Let us consider the first assertion “In contrast to the conjecture [1] there is no reliable experimental evidence to doubt the existence of a single critical point,” citing the Sengers and Anisimov comment [2] based upon historic evidence from divergent isochoric heat capacity \( C_{V} \) measurements at the critical temperature (\( T_{c} \)) which was discussed in [29].

The first part of the assertion (“In contrast to the conjecture [1] there is no reliable experimental evidence to doubt the existence of a single critical point”) was quoted from [4] in [27], but there was not the rest part of the assertion (“citing the Sengers and Anisimov comment [2] based upon historic evidence from divergent isochoric heat capacity \( C_{V} \) measurements at the critical temperature (\( T_{c} \))”) in [27]. The first part of the assertion means that there is no reliable experimental evidence to doubt the existence of a single critical point and this is in contrast to the conjecture of [29] and nothing more. So, the first assertion discussed in [29] is an incorrect assertion from [27], while a correct assertion from [27] is:

Assertion 1

“In contrast to the conjecture [1] there is no reliable experimental evidence to doubt the existence of a single critical point.”

It is evident that Assertion 1 does not mean that Anisimov and Sengers divergent \( C_{V} \) at \( T_{c} \) is wrong. Therefore, the conclusions “if Umirzakov’s first assertion were to be right, Anisimov and Sengers divergent \( C_{V} \) at \( T_{c} \) would have to be wrong. In fact, neither of the assertions will withstand scientific scrutiny” [29] have no sense.

The second assertion discussed in [29] is “… to prove that the existence of a single critical point of a fluid described by van der Waals equation of state (VDW-EOS) is not a hypothesis and is a consequence of the thermodynamic conditions of liquid–vapor phase equilibrium.”

One can see from [27] that the quote in the second assertion is incorrect and a correct assertion from [27] is:

Assertion 2

“We prove that the existence of a single critical point of a fluid described by van der Waals equation of state (VDW-EOS) is not a hypothesis and is a consequence of the thermodynamic conditions of liquid–vapor phase equilibrium.”

It is easy to see reading [29] that there is no proof in [29] that the existence of a single critical point of the fluid described by VdW-EOS is hypothetical and the existence of a single critical point of VdW-fluid is not a consequence of the thermodynamic conditions of liquid–vapor phase equilibrium. So, there is no proof in [29] that Assertion 2 is incorrect.
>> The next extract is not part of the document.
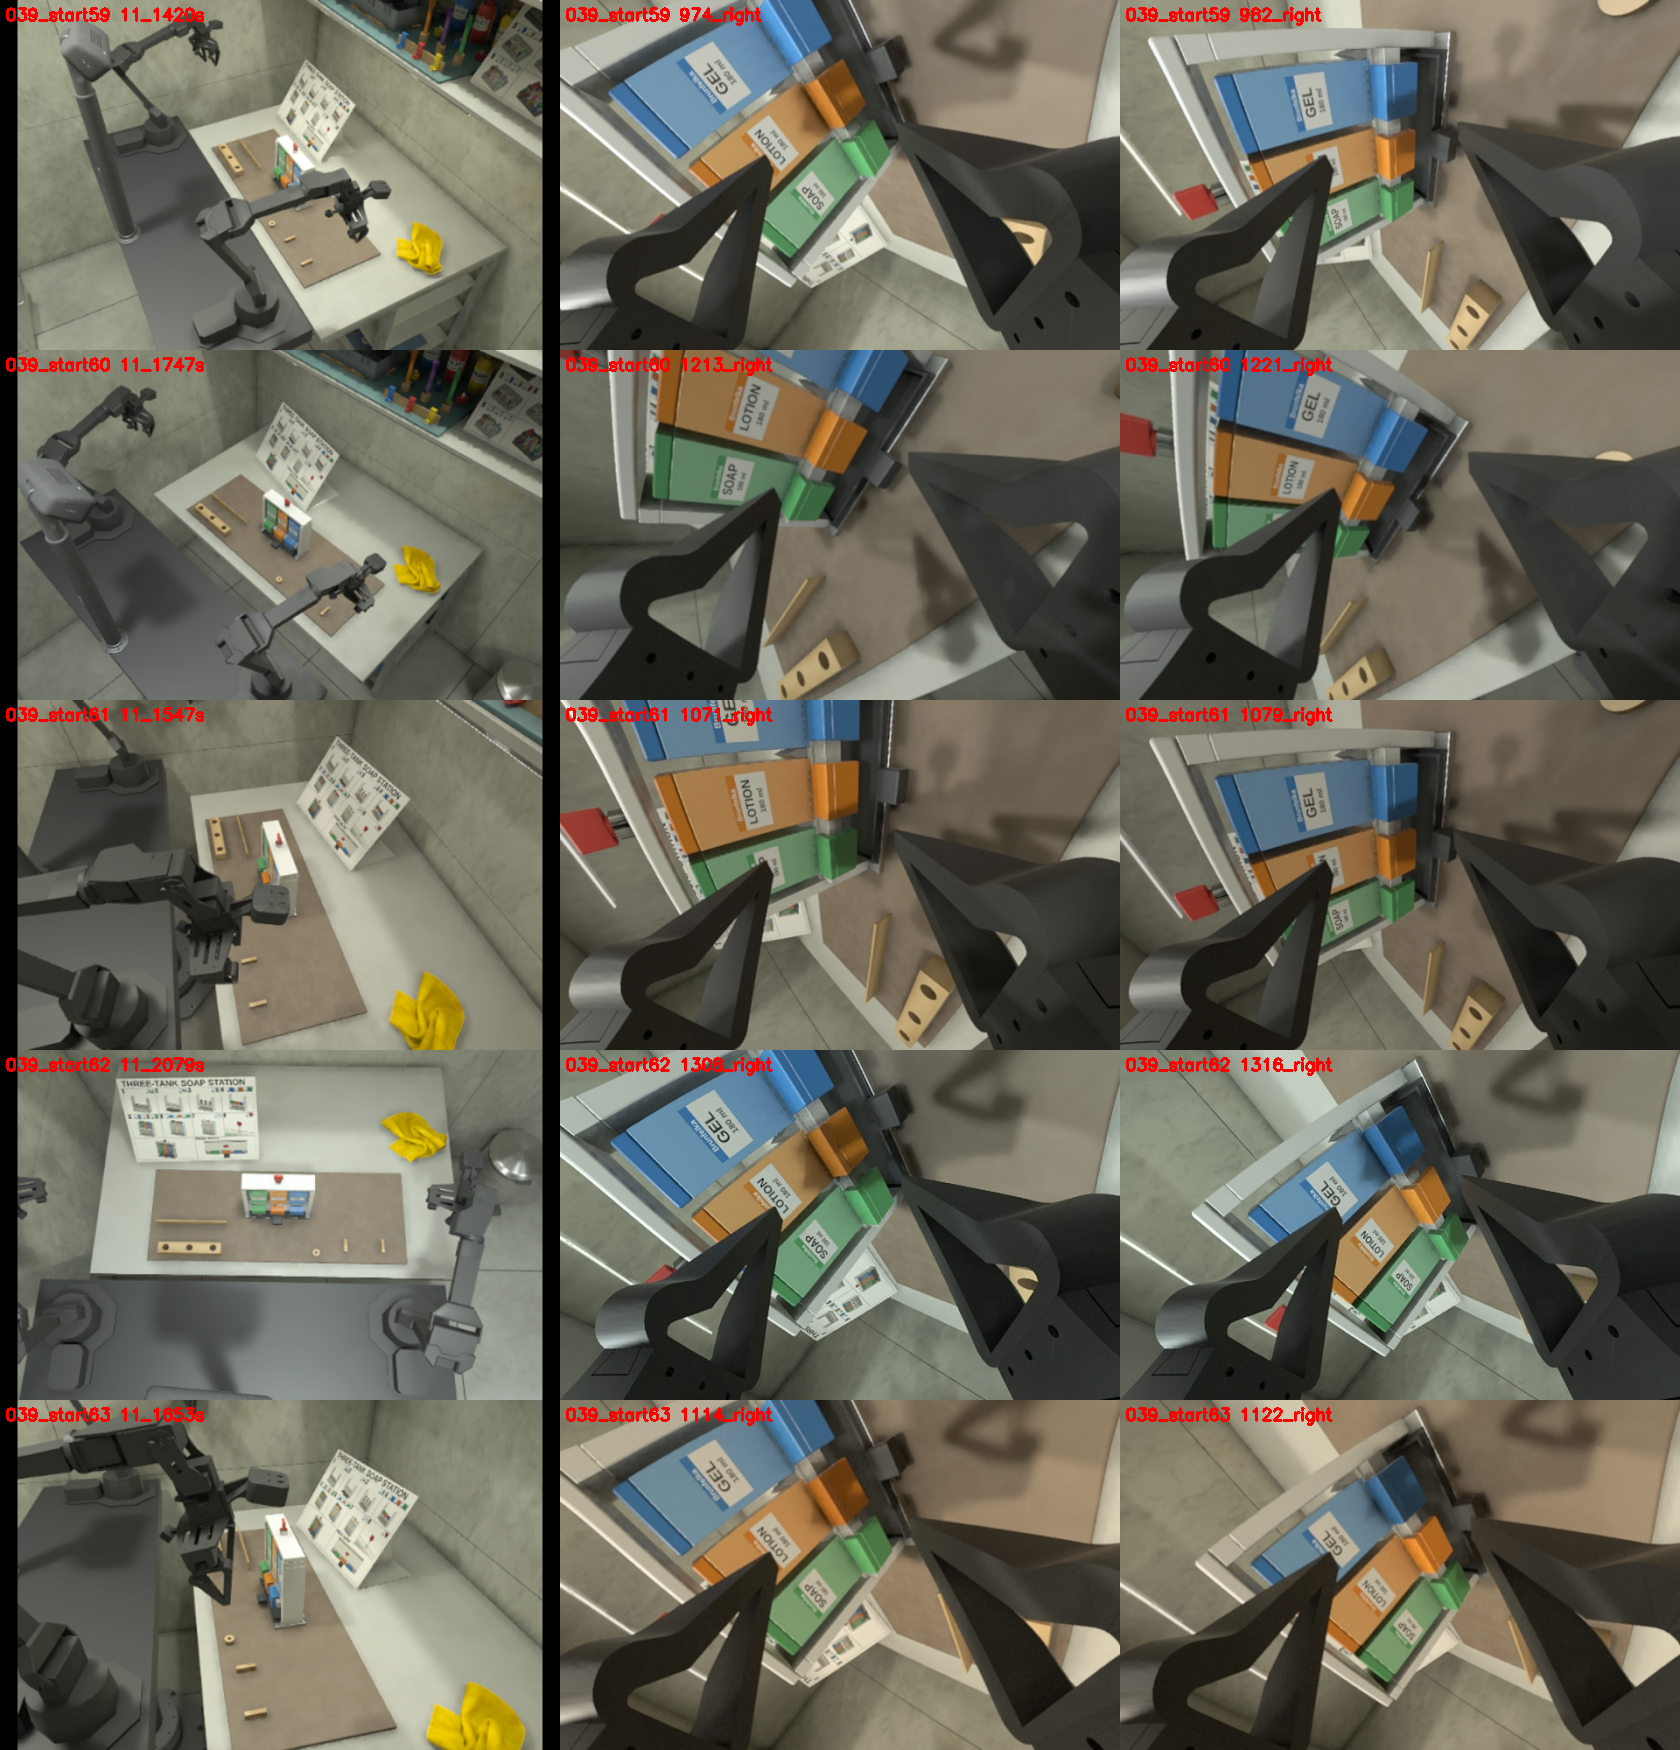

One can see that VdW-EOS [6] alone was considered in [27] and all conclusions of [27] concern VdW-fluid. There is no statement or assumption in [27] that VDW-EOS describes quantitatively the thermodynamic properties of the real fluids. It is evident that the statements of [27] that “there is no reliable experimental evidence to doubt the existence of a single critical point” and “the existence of a single critical point of a fluid described by the van der Waals equation of state (VDW-EOS) is not a hypothesis and is a consequence of the thermodynamic conditions of liquid–vapor phase equilibrium” do not mean that VdW-EOS describes quantitatively the thermodynamic properties of the real fluids (for example, of argon). It is also evident that the proof that VdW-EOS cannot describe quantitatively the thermodynamic properties of the real fluids does not mean that the above statements of [27] are incorrect.

According to [29], “it was incorrectly asserted that van der Waals equation ‘proves’ the existence of a scaling singularity with a divergent isochoric heat capacity (\( C_{V} \))” in [27]. One can easily see from [27] that there is no assertion in [27] that VdW-EOS proves the existence of a scaling singularity with a divergent isochoric heat capacity.

One can see from the above comments that there is the lack of logic in the reasoning of Woodcock in [29].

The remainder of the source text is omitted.